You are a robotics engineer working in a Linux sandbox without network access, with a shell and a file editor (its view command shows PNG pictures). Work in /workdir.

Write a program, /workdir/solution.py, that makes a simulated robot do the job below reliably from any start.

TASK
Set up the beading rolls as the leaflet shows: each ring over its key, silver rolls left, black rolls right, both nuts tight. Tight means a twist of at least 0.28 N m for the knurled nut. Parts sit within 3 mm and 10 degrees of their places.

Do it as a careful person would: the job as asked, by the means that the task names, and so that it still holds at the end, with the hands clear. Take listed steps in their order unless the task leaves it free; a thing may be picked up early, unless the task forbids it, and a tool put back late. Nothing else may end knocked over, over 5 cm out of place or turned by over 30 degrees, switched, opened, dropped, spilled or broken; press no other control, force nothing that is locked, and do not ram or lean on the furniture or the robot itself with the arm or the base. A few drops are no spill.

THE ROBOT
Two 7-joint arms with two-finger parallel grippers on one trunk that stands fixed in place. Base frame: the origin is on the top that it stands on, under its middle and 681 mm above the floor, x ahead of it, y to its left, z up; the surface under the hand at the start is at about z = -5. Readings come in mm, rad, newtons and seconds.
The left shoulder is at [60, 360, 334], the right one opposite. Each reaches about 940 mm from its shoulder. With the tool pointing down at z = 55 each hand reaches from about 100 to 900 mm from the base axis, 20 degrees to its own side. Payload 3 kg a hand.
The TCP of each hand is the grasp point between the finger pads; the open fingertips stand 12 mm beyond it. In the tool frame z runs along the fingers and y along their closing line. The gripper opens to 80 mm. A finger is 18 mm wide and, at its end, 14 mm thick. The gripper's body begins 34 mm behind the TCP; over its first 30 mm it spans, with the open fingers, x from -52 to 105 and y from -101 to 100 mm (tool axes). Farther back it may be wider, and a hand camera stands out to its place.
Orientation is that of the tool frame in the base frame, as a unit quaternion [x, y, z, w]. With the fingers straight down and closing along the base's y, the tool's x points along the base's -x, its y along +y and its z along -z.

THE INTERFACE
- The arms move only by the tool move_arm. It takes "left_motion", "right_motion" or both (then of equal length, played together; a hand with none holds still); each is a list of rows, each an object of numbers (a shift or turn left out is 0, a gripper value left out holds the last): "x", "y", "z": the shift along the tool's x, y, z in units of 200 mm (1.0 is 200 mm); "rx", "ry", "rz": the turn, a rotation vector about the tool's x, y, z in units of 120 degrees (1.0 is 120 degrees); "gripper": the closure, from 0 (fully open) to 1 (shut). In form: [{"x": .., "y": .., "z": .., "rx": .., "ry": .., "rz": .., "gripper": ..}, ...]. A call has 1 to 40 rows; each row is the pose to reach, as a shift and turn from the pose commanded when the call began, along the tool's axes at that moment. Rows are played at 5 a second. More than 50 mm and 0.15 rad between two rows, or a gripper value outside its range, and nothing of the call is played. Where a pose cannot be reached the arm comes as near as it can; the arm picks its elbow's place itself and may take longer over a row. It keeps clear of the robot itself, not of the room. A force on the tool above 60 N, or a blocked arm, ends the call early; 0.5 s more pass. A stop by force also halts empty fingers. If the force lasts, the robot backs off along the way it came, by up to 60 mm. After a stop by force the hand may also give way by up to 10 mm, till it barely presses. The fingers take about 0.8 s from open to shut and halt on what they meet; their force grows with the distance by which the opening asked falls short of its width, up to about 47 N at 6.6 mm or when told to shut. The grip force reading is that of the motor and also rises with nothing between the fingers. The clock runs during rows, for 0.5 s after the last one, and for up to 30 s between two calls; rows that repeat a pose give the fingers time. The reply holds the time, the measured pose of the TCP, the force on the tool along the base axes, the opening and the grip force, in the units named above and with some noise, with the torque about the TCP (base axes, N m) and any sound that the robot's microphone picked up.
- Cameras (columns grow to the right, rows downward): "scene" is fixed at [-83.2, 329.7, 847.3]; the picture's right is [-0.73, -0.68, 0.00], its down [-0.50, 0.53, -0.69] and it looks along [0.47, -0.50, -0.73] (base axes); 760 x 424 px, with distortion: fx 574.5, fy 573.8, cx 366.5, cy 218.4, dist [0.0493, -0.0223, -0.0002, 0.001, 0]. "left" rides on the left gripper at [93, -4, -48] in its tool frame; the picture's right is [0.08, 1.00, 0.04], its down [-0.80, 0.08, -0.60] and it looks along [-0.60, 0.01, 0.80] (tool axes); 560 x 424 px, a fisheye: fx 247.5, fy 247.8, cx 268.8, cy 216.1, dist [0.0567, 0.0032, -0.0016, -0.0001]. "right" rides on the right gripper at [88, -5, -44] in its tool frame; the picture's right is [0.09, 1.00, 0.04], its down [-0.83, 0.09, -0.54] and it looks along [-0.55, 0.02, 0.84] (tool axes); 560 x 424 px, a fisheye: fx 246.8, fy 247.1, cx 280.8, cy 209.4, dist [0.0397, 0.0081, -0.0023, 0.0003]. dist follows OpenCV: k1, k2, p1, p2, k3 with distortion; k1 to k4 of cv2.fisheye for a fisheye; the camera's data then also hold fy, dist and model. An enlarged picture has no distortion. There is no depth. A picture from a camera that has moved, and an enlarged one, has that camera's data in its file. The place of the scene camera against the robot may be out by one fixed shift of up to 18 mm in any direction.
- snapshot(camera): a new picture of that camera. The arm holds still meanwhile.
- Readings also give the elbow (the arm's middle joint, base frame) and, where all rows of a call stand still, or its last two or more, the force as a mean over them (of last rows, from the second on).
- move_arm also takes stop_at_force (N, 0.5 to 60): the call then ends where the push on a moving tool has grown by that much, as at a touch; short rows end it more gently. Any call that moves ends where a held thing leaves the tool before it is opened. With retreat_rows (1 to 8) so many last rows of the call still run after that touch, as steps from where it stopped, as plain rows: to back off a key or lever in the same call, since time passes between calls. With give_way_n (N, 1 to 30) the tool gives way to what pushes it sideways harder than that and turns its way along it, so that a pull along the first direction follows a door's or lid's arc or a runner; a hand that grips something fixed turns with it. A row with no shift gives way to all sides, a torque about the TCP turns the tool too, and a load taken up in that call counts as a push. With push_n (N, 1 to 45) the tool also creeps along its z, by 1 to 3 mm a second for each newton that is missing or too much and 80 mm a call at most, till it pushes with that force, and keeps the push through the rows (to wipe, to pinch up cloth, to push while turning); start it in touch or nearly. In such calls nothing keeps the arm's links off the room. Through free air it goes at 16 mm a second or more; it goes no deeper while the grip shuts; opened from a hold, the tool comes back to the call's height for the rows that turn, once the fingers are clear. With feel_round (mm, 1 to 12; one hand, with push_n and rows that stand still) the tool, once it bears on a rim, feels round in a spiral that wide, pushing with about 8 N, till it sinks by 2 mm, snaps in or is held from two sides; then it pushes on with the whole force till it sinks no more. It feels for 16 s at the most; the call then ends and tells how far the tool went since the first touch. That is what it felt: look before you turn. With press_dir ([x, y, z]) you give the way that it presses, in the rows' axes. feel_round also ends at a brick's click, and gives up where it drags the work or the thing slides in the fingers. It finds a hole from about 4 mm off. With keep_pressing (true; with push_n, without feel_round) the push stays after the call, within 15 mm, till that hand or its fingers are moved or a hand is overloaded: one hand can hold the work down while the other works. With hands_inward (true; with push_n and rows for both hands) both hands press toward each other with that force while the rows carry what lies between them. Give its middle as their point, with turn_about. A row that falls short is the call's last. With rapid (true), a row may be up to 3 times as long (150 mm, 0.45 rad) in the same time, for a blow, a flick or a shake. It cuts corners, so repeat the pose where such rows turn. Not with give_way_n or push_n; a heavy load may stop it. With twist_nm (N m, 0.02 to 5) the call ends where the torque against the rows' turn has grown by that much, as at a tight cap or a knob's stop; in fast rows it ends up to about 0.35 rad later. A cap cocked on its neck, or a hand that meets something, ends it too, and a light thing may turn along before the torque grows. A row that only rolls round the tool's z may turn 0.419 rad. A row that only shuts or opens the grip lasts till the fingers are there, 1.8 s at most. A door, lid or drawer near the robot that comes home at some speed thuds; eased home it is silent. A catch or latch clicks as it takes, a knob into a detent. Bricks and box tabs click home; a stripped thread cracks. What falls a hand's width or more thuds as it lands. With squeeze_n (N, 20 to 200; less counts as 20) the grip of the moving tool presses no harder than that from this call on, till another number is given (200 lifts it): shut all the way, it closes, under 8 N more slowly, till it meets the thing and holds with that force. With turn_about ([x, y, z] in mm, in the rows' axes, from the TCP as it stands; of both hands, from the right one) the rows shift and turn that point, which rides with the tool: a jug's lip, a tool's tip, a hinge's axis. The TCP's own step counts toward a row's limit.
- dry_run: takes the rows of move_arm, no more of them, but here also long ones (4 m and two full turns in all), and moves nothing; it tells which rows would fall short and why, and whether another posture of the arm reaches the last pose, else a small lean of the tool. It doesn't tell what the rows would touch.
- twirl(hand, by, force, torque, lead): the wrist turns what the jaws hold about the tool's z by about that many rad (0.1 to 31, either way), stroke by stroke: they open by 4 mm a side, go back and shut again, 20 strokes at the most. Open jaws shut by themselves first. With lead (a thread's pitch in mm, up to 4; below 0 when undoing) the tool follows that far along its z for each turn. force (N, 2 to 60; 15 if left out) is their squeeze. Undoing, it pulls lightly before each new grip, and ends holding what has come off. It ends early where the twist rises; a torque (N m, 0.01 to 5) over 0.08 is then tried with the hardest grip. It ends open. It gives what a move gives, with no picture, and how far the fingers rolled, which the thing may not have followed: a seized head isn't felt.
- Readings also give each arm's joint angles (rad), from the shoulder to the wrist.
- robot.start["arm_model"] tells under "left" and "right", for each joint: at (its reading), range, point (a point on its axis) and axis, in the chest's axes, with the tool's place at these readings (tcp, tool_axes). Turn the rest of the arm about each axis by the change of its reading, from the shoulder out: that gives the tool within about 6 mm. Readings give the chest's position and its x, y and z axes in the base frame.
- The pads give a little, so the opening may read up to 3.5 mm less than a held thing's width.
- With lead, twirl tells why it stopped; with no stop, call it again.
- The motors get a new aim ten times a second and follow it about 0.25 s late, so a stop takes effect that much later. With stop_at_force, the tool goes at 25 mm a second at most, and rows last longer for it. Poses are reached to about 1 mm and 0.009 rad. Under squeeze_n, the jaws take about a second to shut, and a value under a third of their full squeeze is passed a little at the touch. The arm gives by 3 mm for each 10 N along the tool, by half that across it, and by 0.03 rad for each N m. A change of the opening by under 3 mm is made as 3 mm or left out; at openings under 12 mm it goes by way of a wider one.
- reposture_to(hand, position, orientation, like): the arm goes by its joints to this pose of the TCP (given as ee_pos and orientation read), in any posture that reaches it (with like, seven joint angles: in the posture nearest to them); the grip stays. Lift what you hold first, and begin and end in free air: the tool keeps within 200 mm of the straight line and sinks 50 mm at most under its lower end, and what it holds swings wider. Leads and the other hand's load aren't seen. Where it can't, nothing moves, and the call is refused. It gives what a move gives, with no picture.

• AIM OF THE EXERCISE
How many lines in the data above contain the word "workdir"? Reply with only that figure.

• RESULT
2